Junta militer bahkan menuding umat Muslim sebagai dalang di balik serangan-serangan gerilyawan anti-kudeta tersebut.
Hal itu semakin memprihatinkan mengingat Islamofobia cukup mengakar di antara warga Myanmar yang mayoritas menganut agama Buddha.
Kerusuhan di Myanmar belum ada tanda-tanda akan berakhir setelah hampir lima bulan kudeta militer berlangsung.

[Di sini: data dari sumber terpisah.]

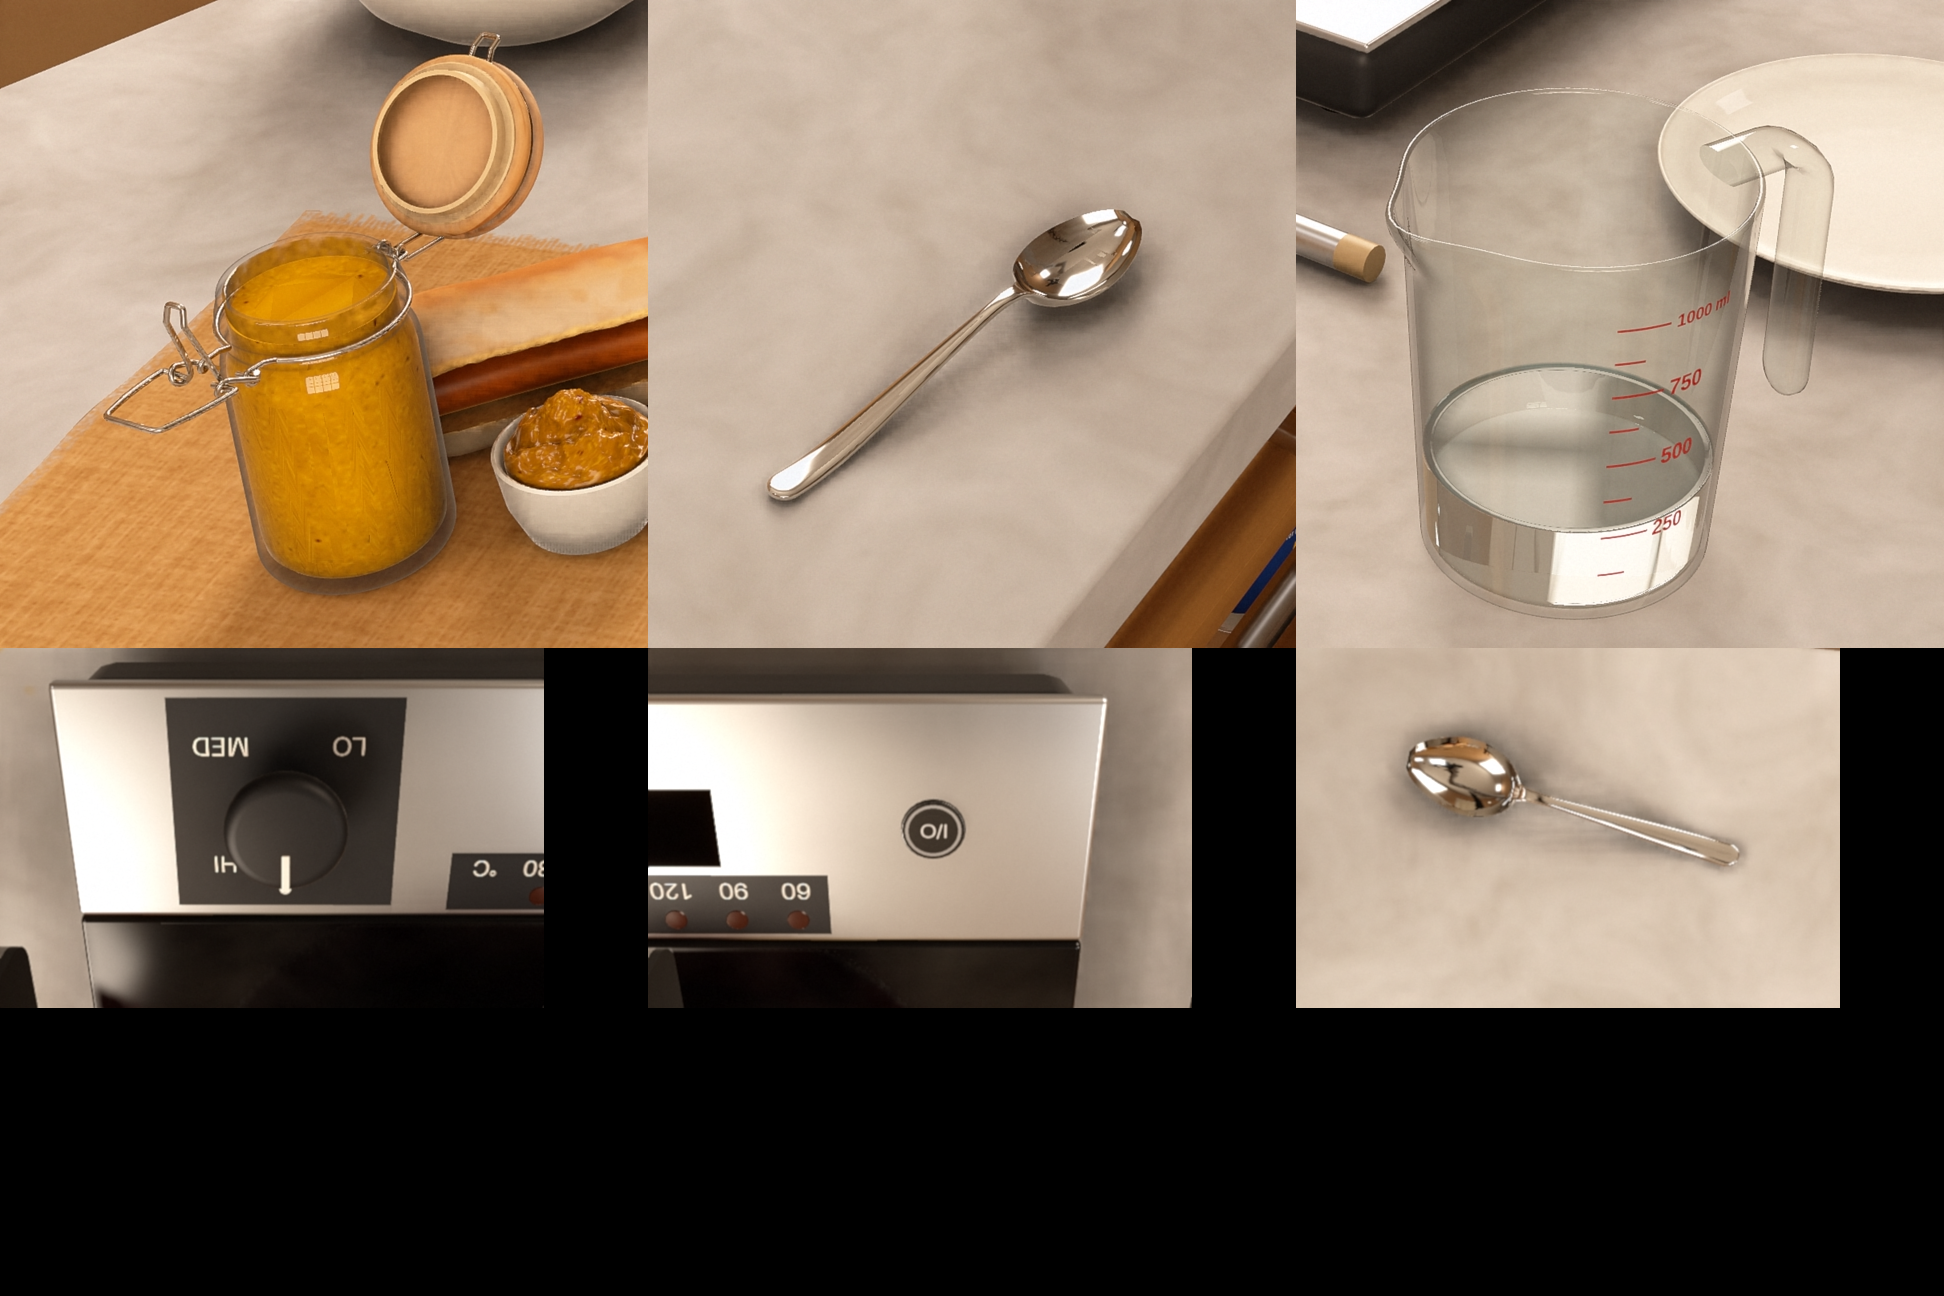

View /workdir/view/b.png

Selain demonstrasi massa pro-demokrasi, junta militer juga terus menghadapi perlawanan dari kelompok milisi bersenjata di perbatasan. Perlawanan bersenjata bahkan mulai menyebar secara gerilya ke pusat kota-kota besar.
Berdasarkan data dari Asosiasi Bantuan untuk Tahanan Politik (AAPP), korban tewas akibat bentrokan antara aparat keamanan dan penentang kudeta Myanmar mencapai lebih dari 872 orang, sementara itu sekitar 5 ribu orang ditangkap.

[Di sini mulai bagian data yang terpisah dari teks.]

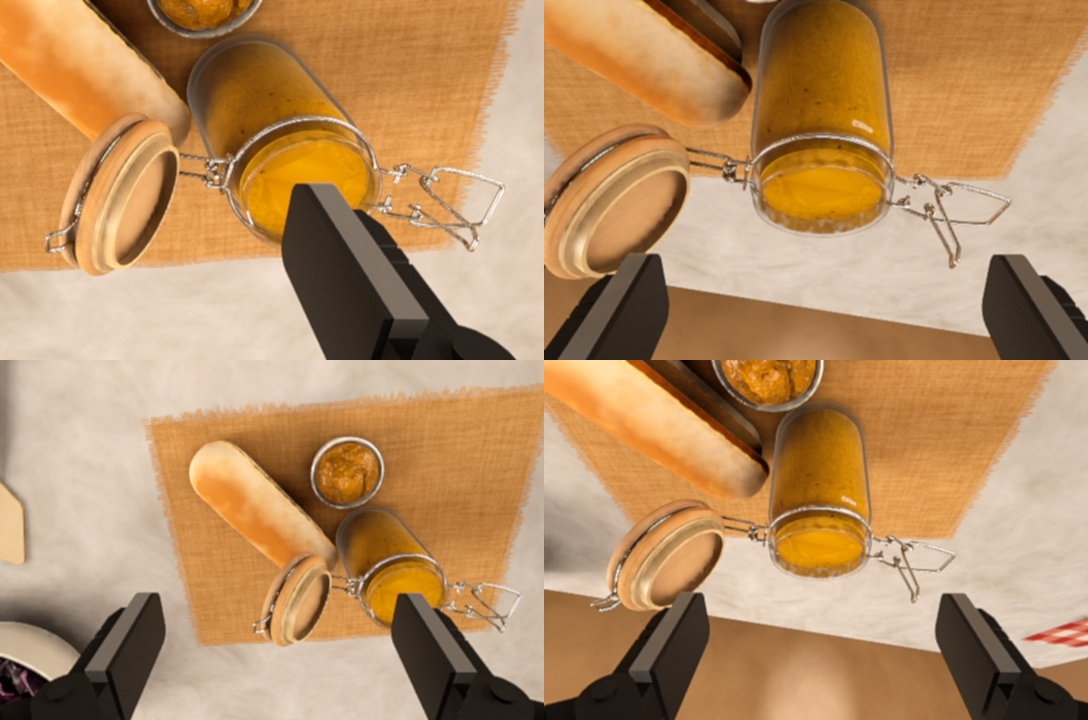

Serangan bom dan pembunuhan telah menargetkan pasukan keamanan dan pejabat rezim hingga para pendukungnya.
Kondisi ini digunakan rezim untuk menyebarkan berita palsu demi mengadu domba para gerilyawan.
Narasi propaganda tersebut pertama kali mendapat sorotan arus utama ketika Menteri Informasi Junta, U Ye Htut, mengunggah postingan di Facebook hingga mendapat lebih dari 62 ribu reaksi dan 7.300 kali dibagikan.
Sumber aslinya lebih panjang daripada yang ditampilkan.